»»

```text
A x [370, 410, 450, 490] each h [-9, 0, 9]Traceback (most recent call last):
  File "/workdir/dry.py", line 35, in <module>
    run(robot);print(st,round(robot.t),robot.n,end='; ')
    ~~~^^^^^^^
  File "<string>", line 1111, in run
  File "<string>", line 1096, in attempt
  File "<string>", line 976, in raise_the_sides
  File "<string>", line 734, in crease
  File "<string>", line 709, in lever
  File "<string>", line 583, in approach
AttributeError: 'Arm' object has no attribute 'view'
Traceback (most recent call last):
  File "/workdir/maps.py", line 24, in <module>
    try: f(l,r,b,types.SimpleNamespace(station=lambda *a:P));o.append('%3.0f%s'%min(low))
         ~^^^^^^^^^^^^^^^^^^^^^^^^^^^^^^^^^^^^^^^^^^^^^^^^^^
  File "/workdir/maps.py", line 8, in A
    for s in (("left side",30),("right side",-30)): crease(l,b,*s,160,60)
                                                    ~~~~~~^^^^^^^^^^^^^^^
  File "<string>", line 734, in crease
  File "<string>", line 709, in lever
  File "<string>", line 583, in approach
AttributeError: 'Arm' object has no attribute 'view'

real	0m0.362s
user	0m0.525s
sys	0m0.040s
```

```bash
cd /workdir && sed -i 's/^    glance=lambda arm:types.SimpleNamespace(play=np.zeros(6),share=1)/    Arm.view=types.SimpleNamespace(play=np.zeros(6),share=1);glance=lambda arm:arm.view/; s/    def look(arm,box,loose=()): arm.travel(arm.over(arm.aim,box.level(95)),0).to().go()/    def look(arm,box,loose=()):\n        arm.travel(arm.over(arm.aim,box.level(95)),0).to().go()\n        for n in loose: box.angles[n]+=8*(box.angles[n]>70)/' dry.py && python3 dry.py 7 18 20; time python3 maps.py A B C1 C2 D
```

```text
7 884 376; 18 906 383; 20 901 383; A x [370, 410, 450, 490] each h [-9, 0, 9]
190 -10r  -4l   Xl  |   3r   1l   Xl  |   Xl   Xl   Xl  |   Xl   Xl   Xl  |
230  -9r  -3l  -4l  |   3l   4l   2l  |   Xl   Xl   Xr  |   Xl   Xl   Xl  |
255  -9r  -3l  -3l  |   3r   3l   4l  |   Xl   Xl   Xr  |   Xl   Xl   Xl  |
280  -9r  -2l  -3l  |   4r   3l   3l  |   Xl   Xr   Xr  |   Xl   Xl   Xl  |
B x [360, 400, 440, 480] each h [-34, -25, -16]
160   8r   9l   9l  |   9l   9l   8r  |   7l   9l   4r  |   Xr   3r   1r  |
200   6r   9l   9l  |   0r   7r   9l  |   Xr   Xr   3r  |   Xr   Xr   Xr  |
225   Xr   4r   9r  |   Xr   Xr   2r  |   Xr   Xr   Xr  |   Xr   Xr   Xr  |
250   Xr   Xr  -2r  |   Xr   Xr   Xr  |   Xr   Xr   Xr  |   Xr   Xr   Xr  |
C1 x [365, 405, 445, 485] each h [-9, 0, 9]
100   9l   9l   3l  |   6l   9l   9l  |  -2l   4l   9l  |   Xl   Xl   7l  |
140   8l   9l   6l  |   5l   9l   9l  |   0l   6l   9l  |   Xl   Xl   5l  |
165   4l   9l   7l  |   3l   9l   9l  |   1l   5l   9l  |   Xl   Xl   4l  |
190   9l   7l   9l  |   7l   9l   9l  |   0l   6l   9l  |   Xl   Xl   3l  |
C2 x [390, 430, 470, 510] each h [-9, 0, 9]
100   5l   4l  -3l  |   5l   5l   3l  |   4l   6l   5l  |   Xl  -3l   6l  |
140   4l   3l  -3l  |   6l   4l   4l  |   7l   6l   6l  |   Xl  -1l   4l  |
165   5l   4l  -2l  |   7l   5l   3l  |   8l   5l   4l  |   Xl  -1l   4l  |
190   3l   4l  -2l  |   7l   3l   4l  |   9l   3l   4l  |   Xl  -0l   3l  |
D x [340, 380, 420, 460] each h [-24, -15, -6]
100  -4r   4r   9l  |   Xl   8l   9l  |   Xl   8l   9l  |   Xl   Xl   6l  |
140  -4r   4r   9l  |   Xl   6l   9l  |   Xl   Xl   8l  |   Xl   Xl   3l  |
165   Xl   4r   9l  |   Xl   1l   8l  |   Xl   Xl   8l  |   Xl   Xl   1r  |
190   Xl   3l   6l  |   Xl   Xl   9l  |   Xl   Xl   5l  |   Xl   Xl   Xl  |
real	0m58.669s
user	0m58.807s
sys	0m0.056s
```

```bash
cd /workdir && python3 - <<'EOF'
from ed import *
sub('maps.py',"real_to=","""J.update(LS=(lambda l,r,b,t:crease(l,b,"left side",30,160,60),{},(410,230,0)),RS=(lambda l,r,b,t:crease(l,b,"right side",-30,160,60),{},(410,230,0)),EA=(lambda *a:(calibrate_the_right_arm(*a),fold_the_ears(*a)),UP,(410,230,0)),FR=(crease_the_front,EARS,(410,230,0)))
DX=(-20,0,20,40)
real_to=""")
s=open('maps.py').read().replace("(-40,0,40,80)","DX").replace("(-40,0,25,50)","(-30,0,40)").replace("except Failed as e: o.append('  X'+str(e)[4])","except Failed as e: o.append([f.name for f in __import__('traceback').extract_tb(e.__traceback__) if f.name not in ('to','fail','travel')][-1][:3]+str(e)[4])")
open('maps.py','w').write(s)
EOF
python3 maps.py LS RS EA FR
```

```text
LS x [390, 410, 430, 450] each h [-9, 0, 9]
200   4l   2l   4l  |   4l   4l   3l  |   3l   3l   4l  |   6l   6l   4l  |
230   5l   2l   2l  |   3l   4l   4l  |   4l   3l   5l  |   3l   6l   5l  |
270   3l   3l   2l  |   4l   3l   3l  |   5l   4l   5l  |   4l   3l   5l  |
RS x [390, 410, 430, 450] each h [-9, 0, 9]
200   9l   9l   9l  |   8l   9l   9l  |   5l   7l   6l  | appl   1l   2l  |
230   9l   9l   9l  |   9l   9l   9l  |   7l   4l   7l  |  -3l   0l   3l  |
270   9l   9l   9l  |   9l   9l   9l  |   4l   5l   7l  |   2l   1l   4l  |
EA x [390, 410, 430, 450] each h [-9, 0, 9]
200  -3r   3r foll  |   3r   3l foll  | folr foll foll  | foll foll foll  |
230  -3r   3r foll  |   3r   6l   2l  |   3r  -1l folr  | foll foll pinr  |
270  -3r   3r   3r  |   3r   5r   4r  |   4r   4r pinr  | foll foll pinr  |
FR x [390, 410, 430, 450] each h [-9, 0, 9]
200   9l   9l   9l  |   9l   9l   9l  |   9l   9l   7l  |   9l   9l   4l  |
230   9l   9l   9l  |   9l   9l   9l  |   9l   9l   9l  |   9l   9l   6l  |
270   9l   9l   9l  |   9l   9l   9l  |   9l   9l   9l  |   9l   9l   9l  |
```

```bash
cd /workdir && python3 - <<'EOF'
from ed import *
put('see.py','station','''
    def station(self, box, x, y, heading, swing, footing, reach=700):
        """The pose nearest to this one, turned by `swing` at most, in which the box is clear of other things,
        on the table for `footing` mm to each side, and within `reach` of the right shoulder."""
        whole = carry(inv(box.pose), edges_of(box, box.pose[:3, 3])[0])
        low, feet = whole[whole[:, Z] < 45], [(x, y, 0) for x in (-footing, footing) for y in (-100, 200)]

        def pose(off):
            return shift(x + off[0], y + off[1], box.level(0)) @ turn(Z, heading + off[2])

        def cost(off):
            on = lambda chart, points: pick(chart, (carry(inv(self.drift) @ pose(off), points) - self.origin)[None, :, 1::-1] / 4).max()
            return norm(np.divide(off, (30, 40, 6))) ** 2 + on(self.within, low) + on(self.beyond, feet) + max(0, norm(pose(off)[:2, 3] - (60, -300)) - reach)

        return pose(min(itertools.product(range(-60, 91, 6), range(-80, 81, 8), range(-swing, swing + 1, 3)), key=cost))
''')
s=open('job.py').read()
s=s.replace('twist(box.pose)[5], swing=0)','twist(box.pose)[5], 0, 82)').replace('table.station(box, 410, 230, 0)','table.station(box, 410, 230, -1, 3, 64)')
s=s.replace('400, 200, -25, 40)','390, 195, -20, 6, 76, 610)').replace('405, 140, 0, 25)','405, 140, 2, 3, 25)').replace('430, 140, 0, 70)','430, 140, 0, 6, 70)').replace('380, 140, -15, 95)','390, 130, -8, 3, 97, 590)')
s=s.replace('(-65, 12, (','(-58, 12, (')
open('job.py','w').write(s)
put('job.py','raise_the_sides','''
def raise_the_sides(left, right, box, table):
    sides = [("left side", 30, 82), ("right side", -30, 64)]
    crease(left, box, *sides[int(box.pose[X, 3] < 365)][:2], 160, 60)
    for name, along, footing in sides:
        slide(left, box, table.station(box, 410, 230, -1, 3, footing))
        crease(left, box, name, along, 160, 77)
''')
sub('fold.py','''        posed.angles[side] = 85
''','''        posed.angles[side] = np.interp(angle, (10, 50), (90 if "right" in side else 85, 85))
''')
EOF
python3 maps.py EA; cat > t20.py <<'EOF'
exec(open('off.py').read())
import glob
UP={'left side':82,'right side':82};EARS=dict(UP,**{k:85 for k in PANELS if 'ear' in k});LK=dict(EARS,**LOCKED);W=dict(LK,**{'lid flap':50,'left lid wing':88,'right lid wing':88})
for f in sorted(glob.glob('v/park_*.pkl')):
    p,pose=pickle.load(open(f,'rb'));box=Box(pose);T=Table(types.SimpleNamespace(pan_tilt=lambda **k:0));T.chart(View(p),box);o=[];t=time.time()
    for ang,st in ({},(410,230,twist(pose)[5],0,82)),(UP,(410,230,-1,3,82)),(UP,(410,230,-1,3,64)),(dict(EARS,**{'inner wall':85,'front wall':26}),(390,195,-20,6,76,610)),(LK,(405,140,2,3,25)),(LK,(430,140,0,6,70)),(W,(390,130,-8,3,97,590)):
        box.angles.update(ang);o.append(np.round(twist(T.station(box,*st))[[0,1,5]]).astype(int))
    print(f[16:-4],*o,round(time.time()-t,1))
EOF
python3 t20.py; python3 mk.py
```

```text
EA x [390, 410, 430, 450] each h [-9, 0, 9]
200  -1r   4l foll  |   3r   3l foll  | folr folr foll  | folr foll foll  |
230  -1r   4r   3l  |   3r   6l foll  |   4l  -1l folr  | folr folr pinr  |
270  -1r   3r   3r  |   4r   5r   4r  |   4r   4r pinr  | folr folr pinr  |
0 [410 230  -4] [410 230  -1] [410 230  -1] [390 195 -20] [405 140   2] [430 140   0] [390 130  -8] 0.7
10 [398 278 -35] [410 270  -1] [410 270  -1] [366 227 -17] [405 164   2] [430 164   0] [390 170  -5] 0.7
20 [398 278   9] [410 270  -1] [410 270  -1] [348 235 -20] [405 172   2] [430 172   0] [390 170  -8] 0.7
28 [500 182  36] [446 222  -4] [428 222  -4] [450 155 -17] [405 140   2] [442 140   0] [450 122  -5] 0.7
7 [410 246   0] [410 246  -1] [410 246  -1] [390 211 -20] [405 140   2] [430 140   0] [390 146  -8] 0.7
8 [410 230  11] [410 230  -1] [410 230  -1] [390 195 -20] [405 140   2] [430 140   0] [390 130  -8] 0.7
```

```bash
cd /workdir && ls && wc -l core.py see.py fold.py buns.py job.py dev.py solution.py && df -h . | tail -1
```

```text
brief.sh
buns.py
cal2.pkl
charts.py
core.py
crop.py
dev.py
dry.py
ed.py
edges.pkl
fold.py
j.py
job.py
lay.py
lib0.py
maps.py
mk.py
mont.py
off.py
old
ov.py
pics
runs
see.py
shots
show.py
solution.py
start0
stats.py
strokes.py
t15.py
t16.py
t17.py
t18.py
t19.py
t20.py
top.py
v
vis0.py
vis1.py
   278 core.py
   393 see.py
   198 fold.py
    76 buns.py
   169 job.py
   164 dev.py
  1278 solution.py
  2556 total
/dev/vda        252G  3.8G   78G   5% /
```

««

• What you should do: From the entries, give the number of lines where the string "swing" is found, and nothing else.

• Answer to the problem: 4